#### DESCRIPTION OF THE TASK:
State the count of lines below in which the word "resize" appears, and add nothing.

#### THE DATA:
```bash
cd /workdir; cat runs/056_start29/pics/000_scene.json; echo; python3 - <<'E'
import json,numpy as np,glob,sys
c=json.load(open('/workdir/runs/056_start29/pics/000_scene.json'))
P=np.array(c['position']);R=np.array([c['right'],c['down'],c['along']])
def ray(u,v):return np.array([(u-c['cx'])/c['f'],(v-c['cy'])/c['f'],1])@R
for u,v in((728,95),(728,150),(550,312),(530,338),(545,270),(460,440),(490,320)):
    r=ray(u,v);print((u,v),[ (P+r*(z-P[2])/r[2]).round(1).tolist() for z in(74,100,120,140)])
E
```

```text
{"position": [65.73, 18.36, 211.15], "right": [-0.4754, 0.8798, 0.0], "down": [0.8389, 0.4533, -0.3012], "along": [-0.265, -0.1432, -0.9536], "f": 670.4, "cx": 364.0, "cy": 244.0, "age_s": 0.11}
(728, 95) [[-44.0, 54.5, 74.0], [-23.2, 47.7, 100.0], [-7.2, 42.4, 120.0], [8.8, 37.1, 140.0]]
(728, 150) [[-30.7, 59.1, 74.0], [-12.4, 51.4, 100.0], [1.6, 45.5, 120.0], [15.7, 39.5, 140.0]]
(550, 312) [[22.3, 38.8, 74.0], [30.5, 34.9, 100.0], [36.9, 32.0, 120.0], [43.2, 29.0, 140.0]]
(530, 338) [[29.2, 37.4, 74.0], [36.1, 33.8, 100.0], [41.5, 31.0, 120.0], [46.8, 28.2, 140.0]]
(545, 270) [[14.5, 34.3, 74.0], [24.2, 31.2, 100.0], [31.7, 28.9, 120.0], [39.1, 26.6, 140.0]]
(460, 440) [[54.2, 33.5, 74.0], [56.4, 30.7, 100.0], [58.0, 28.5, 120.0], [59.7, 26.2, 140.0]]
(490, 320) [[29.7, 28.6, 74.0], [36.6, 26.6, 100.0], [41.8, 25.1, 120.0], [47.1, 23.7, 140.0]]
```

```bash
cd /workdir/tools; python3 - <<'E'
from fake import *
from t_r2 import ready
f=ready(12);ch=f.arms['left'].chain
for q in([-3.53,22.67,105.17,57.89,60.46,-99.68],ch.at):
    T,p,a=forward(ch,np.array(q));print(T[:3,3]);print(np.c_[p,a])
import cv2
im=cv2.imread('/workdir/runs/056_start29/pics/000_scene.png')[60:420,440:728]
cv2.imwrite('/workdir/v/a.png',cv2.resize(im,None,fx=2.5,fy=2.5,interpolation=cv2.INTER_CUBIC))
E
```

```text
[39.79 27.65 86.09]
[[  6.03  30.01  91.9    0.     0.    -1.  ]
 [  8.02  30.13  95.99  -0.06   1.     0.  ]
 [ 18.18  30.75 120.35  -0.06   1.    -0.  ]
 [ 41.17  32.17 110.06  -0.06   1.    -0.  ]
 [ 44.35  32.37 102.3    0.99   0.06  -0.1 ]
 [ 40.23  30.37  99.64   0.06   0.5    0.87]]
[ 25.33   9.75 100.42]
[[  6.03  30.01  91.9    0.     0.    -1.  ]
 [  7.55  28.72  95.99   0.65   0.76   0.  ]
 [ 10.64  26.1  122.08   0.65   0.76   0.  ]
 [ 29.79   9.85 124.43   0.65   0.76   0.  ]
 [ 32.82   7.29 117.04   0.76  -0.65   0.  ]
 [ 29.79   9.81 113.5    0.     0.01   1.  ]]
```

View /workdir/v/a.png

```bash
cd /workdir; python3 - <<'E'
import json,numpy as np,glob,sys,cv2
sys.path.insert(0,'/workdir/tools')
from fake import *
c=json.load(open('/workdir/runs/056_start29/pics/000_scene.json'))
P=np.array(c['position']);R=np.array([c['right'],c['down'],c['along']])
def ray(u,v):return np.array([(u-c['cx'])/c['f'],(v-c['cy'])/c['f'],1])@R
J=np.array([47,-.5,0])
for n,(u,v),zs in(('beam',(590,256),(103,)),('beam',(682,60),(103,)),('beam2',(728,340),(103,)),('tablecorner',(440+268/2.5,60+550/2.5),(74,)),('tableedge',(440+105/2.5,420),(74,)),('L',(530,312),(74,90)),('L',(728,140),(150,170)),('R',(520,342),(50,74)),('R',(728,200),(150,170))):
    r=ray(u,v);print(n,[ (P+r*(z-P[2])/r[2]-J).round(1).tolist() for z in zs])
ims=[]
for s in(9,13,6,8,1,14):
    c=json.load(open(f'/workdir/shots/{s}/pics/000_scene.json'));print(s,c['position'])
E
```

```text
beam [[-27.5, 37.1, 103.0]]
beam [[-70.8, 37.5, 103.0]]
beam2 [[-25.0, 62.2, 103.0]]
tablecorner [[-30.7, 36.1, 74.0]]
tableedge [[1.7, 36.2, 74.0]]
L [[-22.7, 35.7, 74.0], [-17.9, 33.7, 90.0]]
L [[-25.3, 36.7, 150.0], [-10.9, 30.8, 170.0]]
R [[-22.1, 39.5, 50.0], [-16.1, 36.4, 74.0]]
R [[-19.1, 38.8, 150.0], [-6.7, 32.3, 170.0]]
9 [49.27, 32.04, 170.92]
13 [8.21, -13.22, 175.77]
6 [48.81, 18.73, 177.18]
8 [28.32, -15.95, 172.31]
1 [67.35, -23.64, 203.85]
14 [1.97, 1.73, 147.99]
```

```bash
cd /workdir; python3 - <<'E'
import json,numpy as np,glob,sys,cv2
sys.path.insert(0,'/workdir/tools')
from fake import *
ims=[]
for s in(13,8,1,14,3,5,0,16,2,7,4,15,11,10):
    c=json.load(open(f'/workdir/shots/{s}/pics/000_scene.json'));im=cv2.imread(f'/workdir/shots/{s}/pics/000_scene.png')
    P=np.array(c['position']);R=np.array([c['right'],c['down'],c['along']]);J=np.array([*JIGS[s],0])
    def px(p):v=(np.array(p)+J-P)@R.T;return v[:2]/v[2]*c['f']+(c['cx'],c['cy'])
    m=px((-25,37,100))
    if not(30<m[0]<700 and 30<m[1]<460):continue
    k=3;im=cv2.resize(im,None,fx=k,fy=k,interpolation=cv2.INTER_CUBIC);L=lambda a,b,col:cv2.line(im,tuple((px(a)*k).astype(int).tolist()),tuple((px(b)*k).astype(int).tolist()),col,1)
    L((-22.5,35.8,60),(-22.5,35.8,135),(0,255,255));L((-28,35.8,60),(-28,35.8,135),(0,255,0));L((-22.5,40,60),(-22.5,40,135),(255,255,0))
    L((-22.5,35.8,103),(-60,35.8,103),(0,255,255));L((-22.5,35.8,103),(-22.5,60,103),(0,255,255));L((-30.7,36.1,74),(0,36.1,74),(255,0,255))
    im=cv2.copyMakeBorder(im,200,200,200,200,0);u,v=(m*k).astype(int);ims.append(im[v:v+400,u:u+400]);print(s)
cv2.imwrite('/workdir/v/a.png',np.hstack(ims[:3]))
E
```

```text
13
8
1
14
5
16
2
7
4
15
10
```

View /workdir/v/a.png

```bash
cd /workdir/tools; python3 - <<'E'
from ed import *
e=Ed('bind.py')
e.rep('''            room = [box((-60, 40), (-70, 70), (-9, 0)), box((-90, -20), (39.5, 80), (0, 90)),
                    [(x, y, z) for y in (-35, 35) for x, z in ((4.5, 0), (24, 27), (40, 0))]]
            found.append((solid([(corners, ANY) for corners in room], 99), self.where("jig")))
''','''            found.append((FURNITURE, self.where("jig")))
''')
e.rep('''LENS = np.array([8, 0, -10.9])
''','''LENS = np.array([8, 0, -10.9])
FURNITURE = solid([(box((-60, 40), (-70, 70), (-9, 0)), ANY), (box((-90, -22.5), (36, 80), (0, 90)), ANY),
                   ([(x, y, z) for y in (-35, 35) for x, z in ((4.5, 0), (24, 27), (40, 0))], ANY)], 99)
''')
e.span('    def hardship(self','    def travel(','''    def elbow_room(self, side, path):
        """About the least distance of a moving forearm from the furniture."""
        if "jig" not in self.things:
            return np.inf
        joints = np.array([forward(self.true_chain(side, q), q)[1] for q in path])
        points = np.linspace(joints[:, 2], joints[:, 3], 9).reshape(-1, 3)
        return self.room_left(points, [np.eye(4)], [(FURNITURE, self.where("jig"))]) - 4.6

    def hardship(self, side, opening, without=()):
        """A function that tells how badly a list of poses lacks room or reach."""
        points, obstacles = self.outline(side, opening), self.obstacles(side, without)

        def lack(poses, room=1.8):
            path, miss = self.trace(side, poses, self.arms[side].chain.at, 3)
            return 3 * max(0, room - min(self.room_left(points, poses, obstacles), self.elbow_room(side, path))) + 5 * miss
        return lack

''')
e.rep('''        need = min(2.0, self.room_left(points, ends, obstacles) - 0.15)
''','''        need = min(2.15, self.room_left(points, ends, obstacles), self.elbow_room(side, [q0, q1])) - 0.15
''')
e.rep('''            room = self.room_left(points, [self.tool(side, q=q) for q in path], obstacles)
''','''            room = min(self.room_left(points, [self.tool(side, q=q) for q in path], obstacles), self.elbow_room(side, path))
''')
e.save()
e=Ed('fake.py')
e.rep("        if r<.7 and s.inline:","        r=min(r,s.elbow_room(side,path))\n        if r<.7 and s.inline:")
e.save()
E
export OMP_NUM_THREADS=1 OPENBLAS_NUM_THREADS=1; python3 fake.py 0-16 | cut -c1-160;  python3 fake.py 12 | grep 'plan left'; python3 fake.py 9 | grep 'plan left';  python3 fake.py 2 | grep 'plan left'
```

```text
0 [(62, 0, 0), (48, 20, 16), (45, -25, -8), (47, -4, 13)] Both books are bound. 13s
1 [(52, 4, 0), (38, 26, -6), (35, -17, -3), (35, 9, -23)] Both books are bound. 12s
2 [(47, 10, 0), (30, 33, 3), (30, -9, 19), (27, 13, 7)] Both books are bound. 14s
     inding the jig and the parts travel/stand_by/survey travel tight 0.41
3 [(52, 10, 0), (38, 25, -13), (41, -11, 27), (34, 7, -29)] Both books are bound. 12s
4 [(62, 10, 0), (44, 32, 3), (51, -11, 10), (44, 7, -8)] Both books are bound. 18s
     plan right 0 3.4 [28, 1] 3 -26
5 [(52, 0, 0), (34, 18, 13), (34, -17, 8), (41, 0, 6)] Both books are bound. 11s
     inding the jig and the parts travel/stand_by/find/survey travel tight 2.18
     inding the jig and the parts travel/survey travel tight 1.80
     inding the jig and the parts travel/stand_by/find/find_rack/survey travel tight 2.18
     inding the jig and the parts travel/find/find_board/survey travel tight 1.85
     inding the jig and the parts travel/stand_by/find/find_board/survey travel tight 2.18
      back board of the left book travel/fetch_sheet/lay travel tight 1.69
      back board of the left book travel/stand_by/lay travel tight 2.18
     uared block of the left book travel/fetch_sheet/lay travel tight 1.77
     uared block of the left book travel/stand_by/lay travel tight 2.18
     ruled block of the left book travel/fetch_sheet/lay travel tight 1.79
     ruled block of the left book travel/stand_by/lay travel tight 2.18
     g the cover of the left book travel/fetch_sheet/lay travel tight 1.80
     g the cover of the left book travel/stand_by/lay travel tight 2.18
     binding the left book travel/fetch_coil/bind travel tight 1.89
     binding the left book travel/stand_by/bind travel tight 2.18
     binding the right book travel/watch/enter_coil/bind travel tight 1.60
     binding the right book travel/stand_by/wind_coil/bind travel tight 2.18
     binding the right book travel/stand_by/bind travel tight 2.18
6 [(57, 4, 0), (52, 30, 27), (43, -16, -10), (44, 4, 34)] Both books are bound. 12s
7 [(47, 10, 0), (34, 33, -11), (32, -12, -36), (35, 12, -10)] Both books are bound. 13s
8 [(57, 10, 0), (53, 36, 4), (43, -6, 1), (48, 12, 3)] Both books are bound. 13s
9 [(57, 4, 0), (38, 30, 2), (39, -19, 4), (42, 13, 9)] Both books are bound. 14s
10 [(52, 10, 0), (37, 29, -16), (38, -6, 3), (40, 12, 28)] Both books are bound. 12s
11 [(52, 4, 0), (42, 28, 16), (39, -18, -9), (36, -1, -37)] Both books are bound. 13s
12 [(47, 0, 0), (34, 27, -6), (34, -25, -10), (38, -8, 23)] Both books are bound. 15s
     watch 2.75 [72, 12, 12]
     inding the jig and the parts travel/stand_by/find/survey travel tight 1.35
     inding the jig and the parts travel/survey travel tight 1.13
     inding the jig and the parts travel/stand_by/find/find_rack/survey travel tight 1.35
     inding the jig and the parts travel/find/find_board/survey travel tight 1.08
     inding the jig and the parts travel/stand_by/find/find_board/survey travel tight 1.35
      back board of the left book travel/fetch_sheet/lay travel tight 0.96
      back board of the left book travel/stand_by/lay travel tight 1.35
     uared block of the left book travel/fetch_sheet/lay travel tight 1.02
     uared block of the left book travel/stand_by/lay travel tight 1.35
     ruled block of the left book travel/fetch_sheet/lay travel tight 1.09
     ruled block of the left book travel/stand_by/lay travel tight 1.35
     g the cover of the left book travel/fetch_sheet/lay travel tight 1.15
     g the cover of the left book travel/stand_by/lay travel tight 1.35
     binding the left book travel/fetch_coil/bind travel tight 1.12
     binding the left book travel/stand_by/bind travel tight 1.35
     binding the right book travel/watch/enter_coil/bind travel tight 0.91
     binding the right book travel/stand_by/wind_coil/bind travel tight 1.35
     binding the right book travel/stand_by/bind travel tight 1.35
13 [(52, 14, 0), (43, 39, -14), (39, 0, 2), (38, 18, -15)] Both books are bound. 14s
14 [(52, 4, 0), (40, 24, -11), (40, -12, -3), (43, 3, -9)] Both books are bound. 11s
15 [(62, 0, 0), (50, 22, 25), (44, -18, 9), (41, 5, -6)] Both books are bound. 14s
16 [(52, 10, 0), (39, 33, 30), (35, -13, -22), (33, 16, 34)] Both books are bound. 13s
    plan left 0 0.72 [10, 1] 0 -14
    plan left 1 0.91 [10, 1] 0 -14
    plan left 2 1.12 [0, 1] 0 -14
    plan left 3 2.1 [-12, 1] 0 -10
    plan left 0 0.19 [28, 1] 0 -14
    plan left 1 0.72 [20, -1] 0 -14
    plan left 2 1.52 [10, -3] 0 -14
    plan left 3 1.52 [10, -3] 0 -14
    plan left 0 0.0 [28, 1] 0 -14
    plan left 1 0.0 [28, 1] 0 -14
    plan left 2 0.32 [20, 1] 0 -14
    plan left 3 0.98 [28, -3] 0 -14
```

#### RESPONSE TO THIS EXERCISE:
2